Era su cumpleaños número veintitrés. Sus amigos habían planeado una enorme fiesta, dentro de un par de horas.

Al salir de la facultad, buscó la florería más cercana y manejó hasta el lugar.

A simple vista era un lugar con cierto toque hogareño. Afuera estaba sentada una señora de al rededor unos setenta años.

Cuando estacionó el auto y bajó, la anciana le saludó con una sonrisa, la correspondió al instante y siguió su camino dentro, haciendo sonar una campanita al abrir la puerta.

Todo estaba ordenado. Habían cientos de flores y el aroma era delicioso y fresco.

Bienvenido, ¿busca algo en especial?

Y sólo eso bastó para sentir caer dentro de un remolino desastroso, y hermoso.

Jay

Dicen que se necesitan tres meses para enamorarse de alguien.

Yo sólo necesité tres semanas.

Iba cada día a la florería. Saludaba a la anciana que siempre estaba sentada afuera, que ahora sabía era dueña del lugar y abuela de él chico de ojos bonitos.

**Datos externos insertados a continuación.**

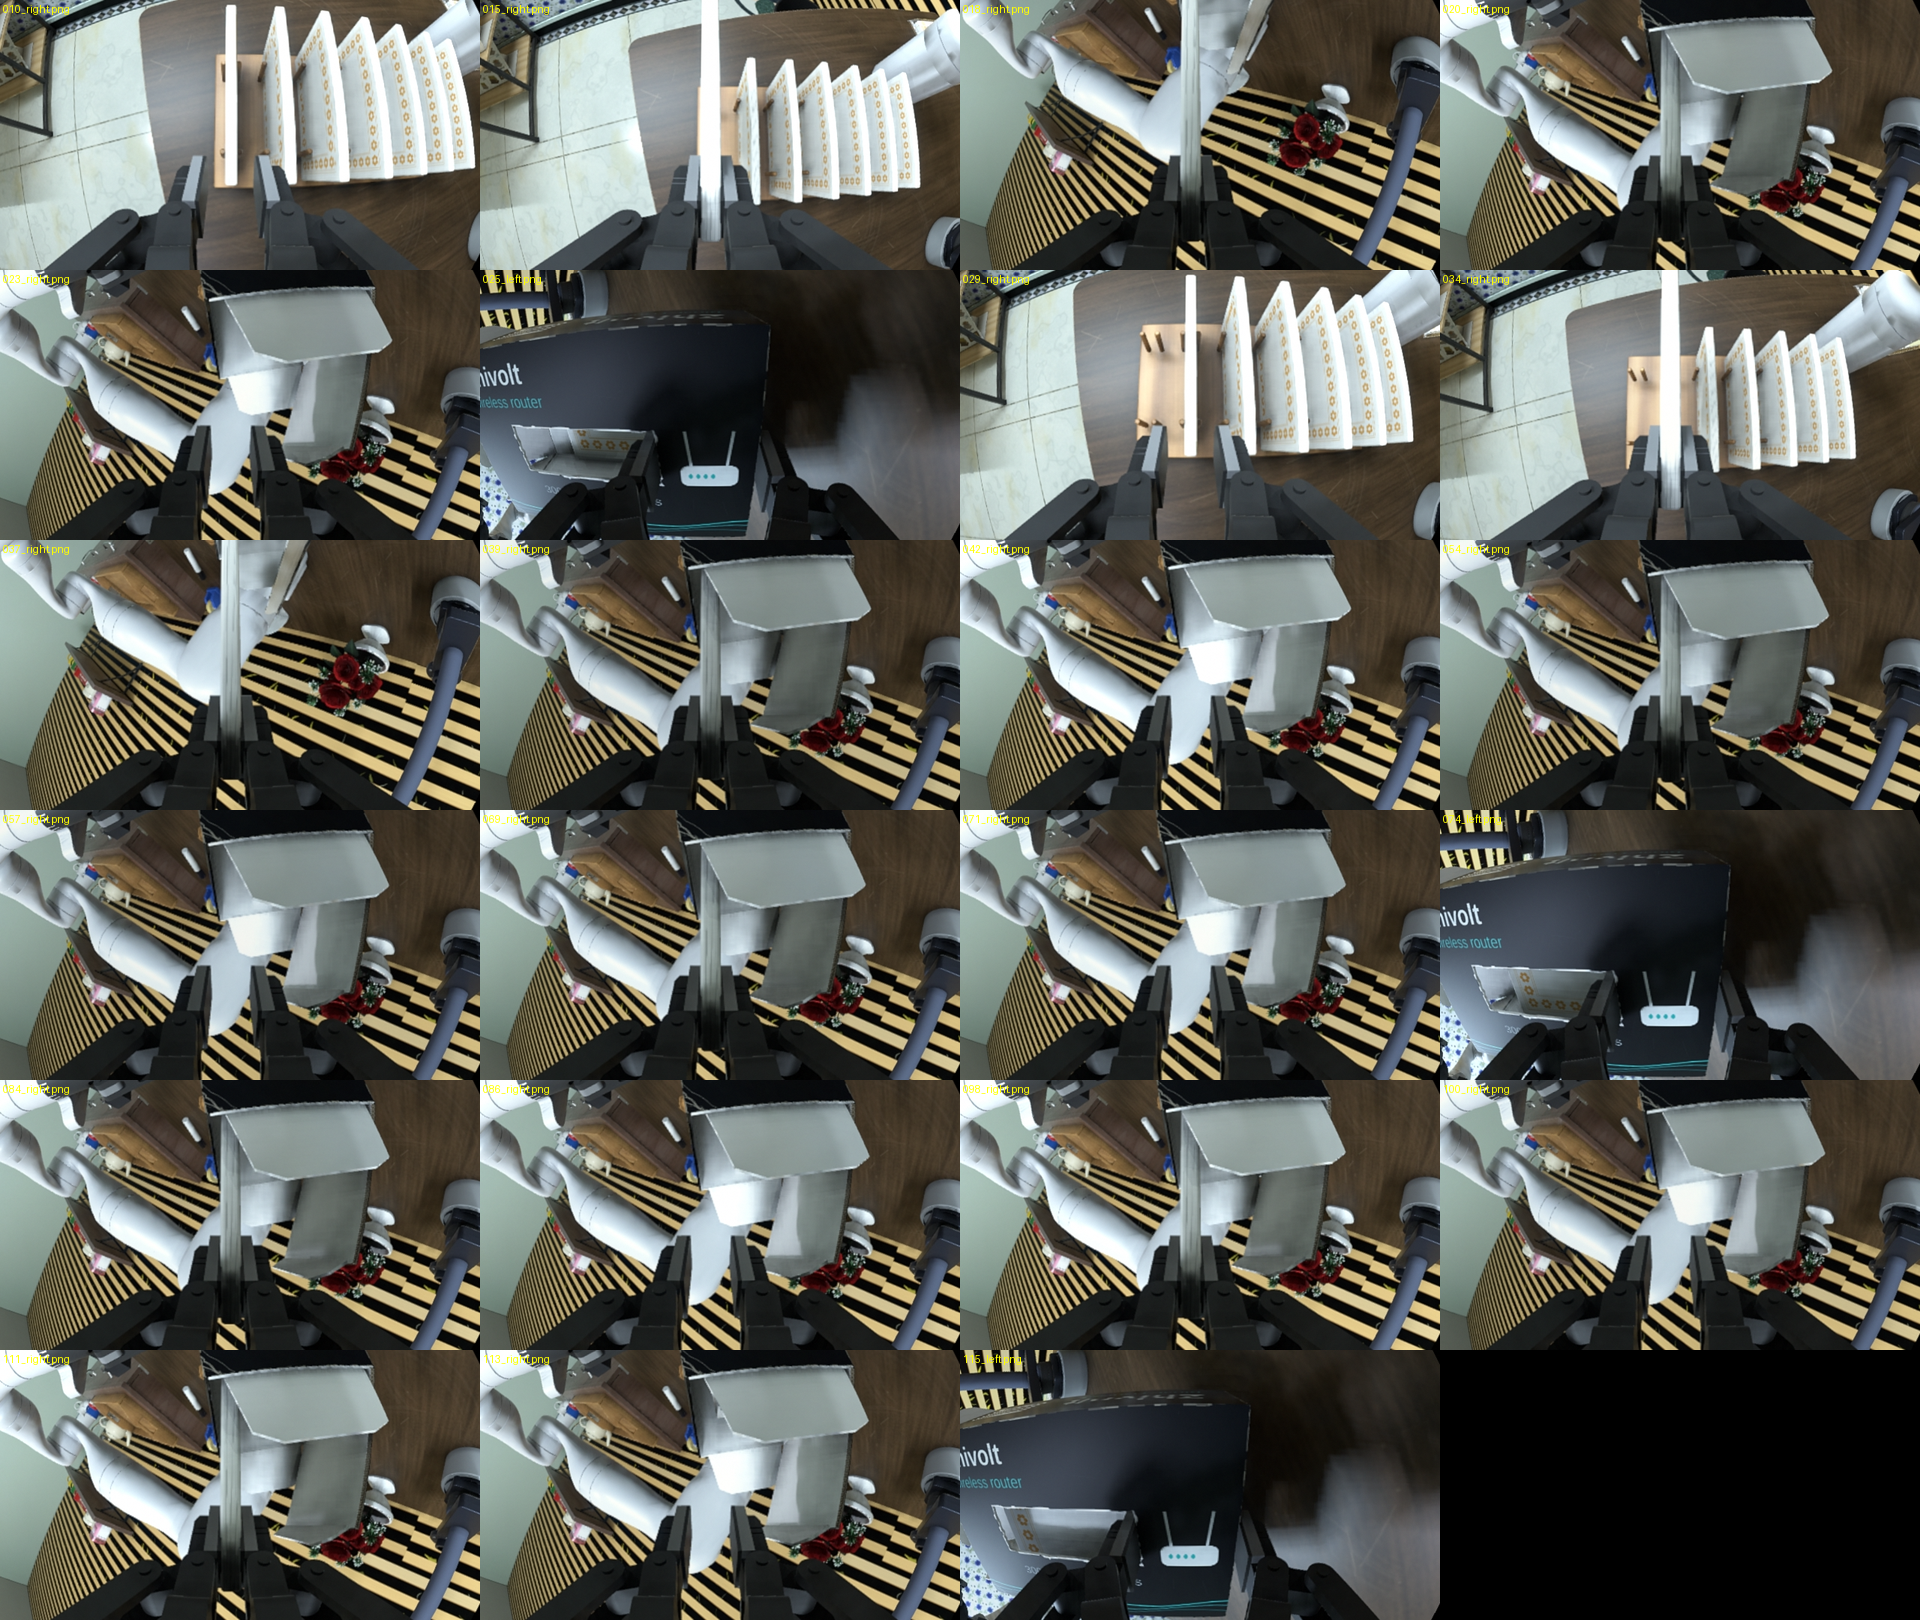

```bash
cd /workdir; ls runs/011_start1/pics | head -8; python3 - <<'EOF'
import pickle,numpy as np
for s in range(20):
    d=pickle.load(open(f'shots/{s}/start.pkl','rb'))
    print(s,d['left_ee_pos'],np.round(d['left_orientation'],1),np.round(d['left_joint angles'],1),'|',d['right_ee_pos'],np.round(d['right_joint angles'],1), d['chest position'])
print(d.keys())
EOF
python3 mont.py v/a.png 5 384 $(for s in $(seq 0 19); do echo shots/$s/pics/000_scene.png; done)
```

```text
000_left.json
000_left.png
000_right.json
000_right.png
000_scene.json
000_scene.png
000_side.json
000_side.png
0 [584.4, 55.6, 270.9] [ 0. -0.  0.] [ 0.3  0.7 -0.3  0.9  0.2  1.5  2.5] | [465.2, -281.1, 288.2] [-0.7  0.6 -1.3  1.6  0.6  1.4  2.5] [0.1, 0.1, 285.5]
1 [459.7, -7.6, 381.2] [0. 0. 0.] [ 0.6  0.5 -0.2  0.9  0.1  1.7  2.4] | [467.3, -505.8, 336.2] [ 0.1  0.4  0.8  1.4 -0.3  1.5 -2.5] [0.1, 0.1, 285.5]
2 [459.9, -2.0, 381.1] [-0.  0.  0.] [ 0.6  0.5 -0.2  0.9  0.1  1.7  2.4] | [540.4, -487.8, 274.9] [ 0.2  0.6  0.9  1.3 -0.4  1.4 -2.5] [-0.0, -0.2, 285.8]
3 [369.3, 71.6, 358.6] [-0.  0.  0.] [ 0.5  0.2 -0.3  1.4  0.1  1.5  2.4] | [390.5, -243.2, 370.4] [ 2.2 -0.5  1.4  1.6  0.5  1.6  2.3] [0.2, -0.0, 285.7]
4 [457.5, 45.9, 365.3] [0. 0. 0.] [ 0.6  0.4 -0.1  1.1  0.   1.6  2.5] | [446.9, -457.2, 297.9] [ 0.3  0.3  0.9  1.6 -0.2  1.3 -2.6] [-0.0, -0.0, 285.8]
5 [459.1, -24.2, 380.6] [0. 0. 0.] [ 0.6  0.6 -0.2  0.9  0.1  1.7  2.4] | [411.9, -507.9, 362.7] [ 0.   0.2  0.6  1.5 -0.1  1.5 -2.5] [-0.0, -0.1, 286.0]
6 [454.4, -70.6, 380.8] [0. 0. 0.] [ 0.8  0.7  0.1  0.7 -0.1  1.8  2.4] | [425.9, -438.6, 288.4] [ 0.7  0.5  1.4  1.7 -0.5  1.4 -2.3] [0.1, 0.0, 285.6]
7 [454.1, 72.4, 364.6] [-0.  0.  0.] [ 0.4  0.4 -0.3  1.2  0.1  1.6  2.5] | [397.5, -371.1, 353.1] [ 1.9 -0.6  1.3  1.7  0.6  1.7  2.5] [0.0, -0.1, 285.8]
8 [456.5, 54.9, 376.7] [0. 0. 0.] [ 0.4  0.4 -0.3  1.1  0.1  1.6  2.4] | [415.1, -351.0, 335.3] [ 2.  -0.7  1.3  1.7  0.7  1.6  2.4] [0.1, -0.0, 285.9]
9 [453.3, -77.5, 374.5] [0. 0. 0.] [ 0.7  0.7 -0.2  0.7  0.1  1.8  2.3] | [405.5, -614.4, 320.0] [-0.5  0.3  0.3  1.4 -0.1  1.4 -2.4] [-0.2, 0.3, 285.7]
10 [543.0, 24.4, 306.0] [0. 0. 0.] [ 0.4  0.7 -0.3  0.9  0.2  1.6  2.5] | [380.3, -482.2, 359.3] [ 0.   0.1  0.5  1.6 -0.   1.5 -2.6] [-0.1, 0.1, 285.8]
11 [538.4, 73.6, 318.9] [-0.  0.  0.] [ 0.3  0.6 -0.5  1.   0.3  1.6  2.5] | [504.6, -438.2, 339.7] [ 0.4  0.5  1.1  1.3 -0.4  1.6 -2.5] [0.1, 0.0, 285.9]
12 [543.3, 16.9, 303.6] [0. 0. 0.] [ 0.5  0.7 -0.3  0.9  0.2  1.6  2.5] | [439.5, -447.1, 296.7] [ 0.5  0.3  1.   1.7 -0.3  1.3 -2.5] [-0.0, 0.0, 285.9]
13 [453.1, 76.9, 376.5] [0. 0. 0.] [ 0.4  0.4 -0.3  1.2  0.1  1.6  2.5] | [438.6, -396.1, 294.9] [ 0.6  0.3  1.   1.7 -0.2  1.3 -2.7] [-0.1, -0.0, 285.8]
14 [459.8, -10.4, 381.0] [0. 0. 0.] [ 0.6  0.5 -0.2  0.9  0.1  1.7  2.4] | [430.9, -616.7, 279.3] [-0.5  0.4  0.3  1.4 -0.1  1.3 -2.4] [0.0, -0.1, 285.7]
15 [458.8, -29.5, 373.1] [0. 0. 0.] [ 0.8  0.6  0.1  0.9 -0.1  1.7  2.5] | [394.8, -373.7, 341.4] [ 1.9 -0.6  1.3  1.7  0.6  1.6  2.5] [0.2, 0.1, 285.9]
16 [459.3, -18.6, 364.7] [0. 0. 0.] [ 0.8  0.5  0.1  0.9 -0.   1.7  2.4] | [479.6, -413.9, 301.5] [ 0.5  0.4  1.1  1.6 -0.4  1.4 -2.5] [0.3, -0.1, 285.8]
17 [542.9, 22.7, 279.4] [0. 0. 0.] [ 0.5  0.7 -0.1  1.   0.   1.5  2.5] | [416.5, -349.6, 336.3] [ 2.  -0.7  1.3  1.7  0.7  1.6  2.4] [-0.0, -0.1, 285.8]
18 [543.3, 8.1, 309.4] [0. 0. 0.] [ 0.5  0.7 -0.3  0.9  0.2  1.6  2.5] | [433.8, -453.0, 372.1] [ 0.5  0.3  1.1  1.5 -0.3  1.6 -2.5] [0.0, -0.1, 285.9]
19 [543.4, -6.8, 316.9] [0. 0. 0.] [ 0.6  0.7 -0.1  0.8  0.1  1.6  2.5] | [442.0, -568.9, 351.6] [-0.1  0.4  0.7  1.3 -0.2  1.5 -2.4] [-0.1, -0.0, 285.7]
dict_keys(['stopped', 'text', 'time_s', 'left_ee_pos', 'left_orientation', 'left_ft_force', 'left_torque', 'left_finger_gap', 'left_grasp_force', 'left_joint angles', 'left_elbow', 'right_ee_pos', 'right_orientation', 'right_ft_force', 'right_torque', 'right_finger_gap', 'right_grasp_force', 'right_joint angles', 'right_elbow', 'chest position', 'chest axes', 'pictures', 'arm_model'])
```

La campanita sonó y unos brazos se aferraron a mi cuerpo.

Charlabamos durante horas, ya sabía el significado de varias flores y cuentos inspirados en otras.

Mi chico, a pesar de tener 19 años, me tenía en sus manos.

Los meses fueron pasando, en los que nunca nos dejamos de ver. A veces el me acompañaba a cenar fuera, o eran invitados (él y su abuela) a comer en casa de mi madre, o en la mía. Cuando no era así, yo comía con ellos. Pasábamos tardes llenas de risas, le tomé mucho cariño a la abuela.

Día tras días juntos, pasando horas y horas escuchando sus teorías sobre el universo, sobre las religiones o sobre cosas tontas como si, en dado caso de la existencia de Adán y Eva, ¿tenían ombligo?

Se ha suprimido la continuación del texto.